As I have mentioned, I think that this "adolescence" analogy and the accompanying discussion of identity formation may be suitably applied to our present state of development as a species. Numerous scholars have observed that humanity is currently traversing the gap between what I will call a subjective world view and the purely objective world view of science. August Comte, writing in the nineteenth century, made this observation in terms of metaphysical belief systems yielding to a positivist (i.e., scientific) belief system; similarly, in the present day, many technology buffs, having fully embraced the scientific ethos, are now speaking of a transition from the digital age to the virtual or cyber-age (i.e., from interface to cyberspace). In this last case, the vanguard ushering in this (re)evolutionary transition is Virtual Reality (VR) technology. At present, the theoretical potential of this new technology is "virtually" unbounded; whatever its potential applications, it will require us to reconceptualize our most fundamental definitions of what it means to be human: just how so, will be discussed shortly. The point to be made, here, is that technology is progressing at such a rate that it is almost requiring individuals to re-integrate themselves with each new development. A difficulty or failure to do so may result in an identity crisis and the adoption of a negative identity. Thus far the discussion has centred on the implications of technological innovations for people in industrialized nations, it has said nothing of the implications of advanced technologies for non-industrialized nations. One has to ask how individuals in these nations are going to cope with the prospects of rapid industrialization as a necessity for survival in the global market. An additionally poignant question concerns the effect(s) such developments will have on the process of identity formation for both the individual and the nation. Unfortunately, due to space considerations, discussion of these questions must be reserved for other forums.

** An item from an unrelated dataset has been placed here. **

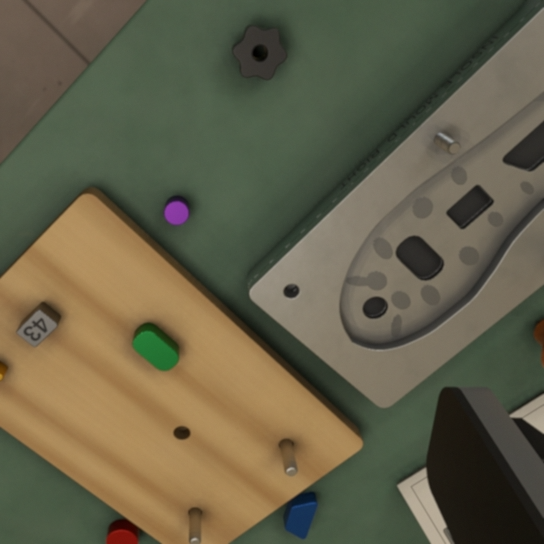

In scientific circles VR technology is being spoken of in somewhat Nietzschean terms as providing "the bridge over the abyss": that is, as providing the material means by which humanity will become superhuman, or at least take its next evolutionary leap. And what does this leap entail, but a merging or direct interaction with pure information. This aspect of VR technology and its implications for human development will be discussed briefly in what follows.

If the preceding statement regarding direct human- information interaction sounds vaguely Platonic to the reader, then he/she would not be far from the truth. One writer, Michael Heim (1993), has suggested that VR and/or cyberspace is the embodiment of Platonism. Consider Plato's metaphor of the Cave for example. In this story, Plato describes the lot of people caught in the prison of corporeality. With their attention fixed upon the flickering shadows cast by a physical fire, the prisoners take these images, i.e. sensory objects, to be the highest and most interesting reality. Only when they are able to break free of their corporeal bonds and, thus, leave the Cave do they come to perceive the real form of things, things palpable not to the physical eye but to the mind's eye. In Plato's terms, this is the universal, intelligible world: a realm of active thought. In this realm truth is laid bare, stripped of the imprecise and distorted raiment given by the physical senses. As Plato also writes, the way to this higher truth is not open to all. Formal training, education, is needed to redirect one's gaze beyond the superficial sensory realm; once trained, love (Eros) will guide the mind to the Forms of the intellect. In VR the user, or cybernaut, is very much lost to the trappings of the phenomenal world and is, instead, immersed in a world of digitized Forms: a landscape of pure information.

It should be noted that cyberspace is not to be considered Platonic in a literal sense, but in a distinctly modern and empirical sense. In cyberspace, information does not exist as pure concepts or formulae, but as proceeding from such and represented as well-formed cyberspatial entities. In essence, what VR does is take information and translate it into empirical referents that otherwise seem to possess the ideality of Plato's Forms. As Michael Heim (1993) writes, "the mathematical machine [the computer] uses a digital mold to reconstitute the mass of empirical material so that human consciousness can enjoy an integrity in the empirical data that would never have been possible before computers" (p. 89). Nowhere but in VR is one quite literally entreated to landscapes of pure information. Besides constituting an ontological shift, VR also carries implications for knowledge production and our relationship with our bodies in particular.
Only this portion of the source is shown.